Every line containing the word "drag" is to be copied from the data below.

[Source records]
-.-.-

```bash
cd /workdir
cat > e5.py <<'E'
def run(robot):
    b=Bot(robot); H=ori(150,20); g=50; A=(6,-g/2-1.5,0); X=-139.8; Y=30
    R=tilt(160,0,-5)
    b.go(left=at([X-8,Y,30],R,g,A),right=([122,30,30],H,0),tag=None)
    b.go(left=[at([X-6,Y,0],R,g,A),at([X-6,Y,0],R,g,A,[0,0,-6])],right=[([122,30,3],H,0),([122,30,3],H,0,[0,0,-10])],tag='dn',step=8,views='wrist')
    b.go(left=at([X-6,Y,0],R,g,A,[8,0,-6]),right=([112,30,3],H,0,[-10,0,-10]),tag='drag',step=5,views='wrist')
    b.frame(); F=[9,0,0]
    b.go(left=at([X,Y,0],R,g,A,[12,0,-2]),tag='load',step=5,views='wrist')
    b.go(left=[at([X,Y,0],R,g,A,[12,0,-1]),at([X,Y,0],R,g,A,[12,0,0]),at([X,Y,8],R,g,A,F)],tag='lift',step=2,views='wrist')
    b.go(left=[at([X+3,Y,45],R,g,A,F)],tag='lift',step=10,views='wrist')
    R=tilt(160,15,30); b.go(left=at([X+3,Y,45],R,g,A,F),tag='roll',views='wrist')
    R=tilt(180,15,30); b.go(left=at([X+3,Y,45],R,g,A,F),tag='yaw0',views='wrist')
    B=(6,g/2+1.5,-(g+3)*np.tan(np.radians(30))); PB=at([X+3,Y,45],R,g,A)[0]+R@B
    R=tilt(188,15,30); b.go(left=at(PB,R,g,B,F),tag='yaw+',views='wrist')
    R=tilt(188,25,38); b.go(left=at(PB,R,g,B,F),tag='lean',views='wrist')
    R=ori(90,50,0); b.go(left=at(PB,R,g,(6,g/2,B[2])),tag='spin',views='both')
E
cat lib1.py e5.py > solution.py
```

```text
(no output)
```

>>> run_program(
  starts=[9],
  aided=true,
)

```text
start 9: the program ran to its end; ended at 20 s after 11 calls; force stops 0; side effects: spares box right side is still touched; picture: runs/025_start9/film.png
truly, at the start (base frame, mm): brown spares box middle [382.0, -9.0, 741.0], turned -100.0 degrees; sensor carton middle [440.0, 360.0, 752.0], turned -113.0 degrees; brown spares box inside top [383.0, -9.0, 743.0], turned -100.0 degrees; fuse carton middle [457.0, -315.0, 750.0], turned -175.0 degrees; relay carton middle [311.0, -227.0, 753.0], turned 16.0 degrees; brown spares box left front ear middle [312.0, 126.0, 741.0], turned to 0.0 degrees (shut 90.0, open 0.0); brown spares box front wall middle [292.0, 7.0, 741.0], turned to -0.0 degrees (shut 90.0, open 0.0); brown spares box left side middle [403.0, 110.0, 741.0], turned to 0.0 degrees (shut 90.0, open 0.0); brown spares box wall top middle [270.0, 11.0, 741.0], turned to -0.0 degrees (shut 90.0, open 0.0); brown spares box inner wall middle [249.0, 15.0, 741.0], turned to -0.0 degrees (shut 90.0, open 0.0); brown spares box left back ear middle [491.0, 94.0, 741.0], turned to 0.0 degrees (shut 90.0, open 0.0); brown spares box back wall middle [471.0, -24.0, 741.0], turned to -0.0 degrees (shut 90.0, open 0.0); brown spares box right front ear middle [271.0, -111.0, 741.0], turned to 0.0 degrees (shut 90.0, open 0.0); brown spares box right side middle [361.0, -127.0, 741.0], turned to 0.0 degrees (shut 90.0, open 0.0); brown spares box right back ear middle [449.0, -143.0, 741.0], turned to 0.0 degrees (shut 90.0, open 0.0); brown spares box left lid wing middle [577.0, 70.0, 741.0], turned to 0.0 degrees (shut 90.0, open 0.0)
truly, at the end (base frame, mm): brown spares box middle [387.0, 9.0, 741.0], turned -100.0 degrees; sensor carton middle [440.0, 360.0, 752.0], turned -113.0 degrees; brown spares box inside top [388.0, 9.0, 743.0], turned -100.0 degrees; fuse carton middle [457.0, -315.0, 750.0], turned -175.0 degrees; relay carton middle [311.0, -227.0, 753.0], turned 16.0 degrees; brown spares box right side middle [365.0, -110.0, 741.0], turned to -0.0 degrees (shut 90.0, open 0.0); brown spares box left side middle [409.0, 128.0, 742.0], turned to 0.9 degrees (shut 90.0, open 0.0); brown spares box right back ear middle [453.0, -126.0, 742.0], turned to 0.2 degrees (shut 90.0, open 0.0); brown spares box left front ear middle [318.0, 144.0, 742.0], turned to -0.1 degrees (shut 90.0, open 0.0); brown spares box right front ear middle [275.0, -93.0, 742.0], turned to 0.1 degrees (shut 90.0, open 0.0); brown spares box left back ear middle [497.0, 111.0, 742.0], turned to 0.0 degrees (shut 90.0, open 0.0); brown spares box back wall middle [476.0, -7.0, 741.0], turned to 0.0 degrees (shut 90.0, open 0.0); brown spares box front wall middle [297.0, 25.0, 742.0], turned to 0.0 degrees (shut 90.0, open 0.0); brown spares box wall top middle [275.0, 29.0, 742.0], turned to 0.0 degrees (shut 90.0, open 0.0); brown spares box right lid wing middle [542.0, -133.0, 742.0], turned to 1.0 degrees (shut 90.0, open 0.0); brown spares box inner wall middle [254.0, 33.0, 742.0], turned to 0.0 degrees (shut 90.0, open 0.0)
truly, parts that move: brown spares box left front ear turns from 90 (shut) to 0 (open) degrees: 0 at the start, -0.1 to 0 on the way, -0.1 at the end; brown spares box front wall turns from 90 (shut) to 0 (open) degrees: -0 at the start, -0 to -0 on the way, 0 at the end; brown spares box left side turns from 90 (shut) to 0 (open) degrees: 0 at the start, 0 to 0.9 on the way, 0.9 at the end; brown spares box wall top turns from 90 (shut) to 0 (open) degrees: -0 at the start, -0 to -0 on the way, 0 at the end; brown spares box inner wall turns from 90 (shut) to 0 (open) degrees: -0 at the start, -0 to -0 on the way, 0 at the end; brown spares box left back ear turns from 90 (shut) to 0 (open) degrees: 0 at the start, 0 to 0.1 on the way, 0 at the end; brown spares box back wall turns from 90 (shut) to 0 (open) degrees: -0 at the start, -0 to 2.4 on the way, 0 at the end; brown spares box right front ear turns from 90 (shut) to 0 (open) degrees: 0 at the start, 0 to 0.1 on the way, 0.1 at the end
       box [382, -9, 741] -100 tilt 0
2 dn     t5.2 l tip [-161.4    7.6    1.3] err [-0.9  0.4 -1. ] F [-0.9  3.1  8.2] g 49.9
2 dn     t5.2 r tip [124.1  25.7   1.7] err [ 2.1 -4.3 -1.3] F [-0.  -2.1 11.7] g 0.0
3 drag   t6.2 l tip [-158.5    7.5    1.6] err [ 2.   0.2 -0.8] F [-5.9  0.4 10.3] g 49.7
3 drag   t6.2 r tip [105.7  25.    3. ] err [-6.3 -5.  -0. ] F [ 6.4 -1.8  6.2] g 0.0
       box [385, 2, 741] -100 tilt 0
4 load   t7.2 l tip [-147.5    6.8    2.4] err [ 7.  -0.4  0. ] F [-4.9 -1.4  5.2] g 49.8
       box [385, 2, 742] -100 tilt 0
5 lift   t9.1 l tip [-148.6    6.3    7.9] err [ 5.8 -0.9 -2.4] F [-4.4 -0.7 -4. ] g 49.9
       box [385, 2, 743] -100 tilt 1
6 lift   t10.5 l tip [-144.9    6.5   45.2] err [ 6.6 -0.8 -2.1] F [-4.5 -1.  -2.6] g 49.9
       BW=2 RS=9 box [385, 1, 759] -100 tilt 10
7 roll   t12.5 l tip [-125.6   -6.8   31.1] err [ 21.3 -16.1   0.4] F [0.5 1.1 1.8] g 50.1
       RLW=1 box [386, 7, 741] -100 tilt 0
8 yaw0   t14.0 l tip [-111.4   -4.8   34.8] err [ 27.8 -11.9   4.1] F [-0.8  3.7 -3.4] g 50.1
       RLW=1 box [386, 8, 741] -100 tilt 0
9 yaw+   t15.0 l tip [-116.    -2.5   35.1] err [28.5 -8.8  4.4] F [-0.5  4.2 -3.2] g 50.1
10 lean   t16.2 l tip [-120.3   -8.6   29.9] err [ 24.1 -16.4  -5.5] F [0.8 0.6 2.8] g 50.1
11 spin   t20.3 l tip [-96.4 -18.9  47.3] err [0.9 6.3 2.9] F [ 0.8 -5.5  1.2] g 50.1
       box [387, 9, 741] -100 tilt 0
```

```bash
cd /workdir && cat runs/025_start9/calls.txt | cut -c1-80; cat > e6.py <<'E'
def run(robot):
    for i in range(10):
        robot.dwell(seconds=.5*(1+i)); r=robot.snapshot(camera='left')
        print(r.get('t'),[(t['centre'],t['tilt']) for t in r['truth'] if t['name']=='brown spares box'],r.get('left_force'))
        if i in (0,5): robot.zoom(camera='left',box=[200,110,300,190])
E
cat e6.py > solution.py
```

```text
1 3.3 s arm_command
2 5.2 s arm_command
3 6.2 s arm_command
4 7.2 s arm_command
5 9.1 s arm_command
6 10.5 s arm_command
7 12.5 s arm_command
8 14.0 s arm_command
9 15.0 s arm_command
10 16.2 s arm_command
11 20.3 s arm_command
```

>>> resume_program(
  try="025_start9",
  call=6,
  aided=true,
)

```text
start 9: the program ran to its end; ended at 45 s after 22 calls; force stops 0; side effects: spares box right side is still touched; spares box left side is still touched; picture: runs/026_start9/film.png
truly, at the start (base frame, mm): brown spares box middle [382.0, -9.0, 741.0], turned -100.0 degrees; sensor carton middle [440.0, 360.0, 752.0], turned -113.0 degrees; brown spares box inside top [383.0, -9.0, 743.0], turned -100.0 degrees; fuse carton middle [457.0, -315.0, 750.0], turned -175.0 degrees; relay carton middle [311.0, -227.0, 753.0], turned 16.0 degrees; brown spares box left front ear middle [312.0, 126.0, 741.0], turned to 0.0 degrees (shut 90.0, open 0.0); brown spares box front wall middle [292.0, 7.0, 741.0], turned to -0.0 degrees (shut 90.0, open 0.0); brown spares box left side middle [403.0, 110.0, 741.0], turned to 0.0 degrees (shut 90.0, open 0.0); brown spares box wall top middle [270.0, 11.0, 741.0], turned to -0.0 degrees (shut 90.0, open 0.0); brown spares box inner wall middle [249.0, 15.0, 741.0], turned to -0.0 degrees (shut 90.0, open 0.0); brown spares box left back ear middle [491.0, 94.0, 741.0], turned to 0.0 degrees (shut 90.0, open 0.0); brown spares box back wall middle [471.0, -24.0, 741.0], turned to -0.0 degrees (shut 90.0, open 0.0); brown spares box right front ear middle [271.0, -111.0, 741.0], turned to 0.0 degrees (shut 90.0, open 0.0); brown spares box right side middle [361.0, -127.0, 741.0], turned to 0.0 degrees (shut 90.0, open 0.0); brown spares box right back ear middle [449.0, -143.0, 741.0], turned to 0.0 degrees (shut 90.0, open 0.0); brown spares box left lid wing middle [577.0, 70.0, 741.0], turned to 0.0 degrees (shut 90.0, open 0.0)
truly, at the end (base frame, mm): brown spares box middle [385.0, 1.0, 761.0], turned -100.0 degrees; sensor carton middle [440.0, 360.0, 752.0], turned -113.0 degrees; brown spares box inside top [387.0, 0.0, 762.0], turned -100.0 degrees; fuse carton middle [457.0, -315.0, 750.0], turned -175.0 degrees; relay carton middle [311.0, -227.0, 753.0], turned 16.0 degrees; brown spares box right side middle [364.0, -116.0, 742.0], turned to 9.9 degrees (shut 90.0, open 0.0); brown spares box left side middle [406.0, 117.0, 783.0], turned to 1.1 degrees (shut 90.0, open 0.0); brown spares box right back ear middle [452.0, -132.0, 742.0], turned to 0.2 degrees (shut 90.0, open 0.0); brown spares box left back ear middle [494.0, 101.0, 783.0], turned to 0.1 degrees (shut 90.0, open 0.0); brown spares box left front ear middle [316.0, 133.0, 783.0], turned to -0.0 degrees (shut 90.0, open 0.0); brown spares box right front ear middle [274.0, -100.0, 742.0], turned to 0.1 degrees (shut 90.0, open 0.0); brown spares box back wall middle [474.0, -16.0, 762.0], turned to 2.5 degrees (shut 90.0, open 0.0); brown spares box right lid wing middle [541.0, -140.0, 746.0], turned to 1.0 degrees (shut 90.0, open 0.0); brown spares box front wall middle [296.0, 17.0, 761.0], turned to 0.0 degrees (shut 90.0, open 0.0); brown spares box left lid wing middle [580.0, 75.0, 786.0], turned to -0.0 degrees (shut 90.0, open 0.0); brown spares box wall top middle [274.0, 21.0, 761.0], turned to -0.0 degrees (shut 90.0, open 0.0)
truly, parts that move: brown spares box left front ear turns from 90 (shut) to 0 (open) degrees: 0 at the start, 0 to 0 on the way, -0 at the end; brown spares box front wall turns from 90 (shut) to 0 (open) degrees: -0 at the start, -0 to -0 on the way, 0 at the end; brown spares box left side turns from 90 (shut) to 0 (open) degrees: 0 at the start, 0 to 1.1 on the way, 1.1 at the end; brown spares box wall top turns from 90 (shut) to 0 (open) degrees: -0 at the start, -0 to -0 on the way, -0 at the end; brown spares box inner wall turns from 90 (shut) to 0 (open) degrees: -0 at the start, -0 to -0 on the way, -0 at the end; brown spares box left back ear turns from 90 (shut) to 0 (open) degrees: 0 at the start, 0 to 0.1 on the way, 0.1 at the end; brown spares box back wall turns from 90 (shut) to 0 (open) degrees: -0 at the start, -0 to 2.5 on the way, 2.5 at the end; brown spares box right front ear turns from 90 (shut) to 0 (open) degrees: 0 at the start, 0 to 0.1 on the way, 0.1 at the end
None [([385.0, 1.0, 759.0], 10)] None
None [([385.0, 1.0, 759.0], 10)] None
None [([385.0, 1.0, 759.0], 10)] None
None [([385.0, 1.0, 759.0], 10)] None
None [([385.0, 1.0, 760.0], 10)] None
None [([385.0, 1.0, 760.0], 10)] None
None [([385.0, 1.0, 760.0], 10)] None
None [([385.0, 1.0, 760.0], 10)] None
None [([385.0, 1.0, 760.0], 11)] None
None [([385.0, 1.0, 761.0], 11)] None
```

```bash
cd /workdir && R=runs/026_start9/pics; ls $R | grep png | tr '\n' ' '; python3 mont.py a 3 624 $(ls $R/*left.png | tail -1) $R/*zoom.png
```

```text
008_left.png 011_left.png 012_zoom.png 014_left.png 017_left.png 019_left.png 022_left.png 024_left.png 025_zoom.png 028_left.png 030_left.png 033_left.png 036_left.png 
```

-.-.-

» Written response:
    b.go(left=at([X-6,Y,0],R,g,A,[8,0,-6]),right=([112,30,3],H,0,[-10,0,-10]),tag='drag',step=5,views='wrist')
3 drag   t6.2 l tip [-158.5    7.5    1.6] err [ 2.   0.2 -0.8] F [-5.9  0.4 10.3] g 49.7
3 drag   t6.2 r tip [105.7  25.    3. ] err [-6.3 -5.  -0. ] F [ 6.4 -1.8  6.2] g 0.0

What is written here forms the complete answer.